It is a weekday afternoon in May, and a dozen young women are dabbing themselves with expensive creams, serums, and balms in the Glossier showroom, a tiny, light-filled beauty sanctuary on the sixth floor of an office building in downtown Manhattan. Even the cosmetics startup’s employees, whose dewy complexions match their millennial-pink jumpsuits, are participating.

Some of the women are here to shop for Boy Brow eyebrow gel and Balm Dotcom salve, but that’s not really the point of the space. As Glossier CEO Emily Weiss recently explained at the TechCrunch Disrupt conference, the women are present because they want to be a part of something. “While the sales are through the roof and defy all odds, what’s more interesting are the girls who come once a week because they want to feel the energy in the room,” Weiss declared. “I can’t say that about large beauty retailers.” The showroom is merely one of a dozen daily touch points, digital and physical, that Glossier has with its fans.
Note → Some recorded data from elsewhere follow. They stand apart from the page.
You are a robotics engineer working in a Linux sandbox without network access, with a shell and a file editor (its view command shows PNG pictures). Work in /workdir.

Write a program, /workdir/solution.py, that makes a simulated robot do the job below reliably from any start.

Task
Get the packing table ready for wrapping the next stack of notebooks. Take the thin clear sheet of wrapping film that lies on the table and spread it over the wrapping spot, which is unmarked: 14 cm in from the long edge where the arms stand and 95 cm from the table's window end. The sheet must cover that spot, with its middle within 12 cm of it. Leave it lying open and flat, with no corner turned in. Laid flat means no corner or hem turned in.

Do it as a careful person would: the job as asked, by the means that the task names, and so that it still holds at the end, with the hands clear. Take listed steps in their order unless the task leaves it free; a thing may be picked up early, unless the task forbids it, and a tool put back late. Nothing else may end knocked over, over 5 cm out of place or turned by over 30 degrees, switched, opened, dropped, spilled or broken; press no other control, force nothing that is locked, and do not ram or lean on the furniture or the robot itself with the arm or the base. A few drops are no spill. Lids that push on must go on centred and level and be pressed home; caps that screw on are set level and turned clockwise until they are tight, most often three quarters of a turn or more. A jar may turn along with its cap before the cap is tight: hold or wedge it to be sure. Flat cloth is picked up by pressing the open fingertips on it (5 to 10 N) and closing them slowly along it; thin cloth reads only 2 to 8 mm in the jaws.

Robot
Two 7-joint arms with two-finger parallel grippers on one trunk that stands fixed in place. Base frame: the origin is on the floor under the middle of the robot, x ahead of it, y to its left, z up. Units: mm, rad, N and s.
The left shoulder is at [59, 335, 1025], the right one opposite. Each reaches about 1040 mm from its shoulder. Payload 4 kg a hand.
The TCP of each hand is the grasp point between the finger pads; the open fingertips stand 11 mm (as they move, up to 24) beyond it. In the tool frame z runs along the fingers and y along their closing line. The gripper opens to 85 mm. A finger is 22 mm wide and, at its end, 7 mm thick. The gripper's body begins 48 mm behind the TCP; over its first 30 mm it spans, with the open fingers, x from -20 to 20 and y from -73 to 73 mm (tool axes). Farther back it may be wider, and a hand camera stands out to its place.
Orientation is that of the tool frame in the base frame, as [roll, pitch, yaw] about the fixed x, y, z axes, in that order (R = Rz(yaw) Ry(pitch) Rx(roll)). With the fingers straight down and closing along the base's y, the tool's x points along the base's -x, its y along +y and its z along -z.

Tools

That’s the future of retail, according to a new breed of startups that have embraced physical stores as places for “brand experiences” rather than mere sales. Consider Outdoor Voices, an athletic apparel brand that has gained a cultlike following among young, primarily female fitness enthusiasts. The company’s four stores are home base for gatherings like “dog jogs,” community yoga, and brunch parties. As CEO Tyler Haney explained at the TechCrunch event, its stores “are not about revenue, but community.”

A statement like that might induce eye rolls from a traditional retail executive. But it’s worth considering in a year when store closings are on pace to break a 20-year record. Macy’s (M), Sears (SHLD), J.C. Penney (JCP), Staples (SPLS), and Kmart are all shuttering stores this year. Payless, the Limited Stores, Wet Seal, MC Sports, Gander Mountain, and Rue21 declared bankruptcy in 2017. The retail landscape is so ugly that CEOs are issuing mea culpas about missing the e-commerce wave, as J. Crew’s chief recently did. “If I could go back 10 years, I might have done some things earlier,” Mickey Drexler conceded to the Wall Street Journal.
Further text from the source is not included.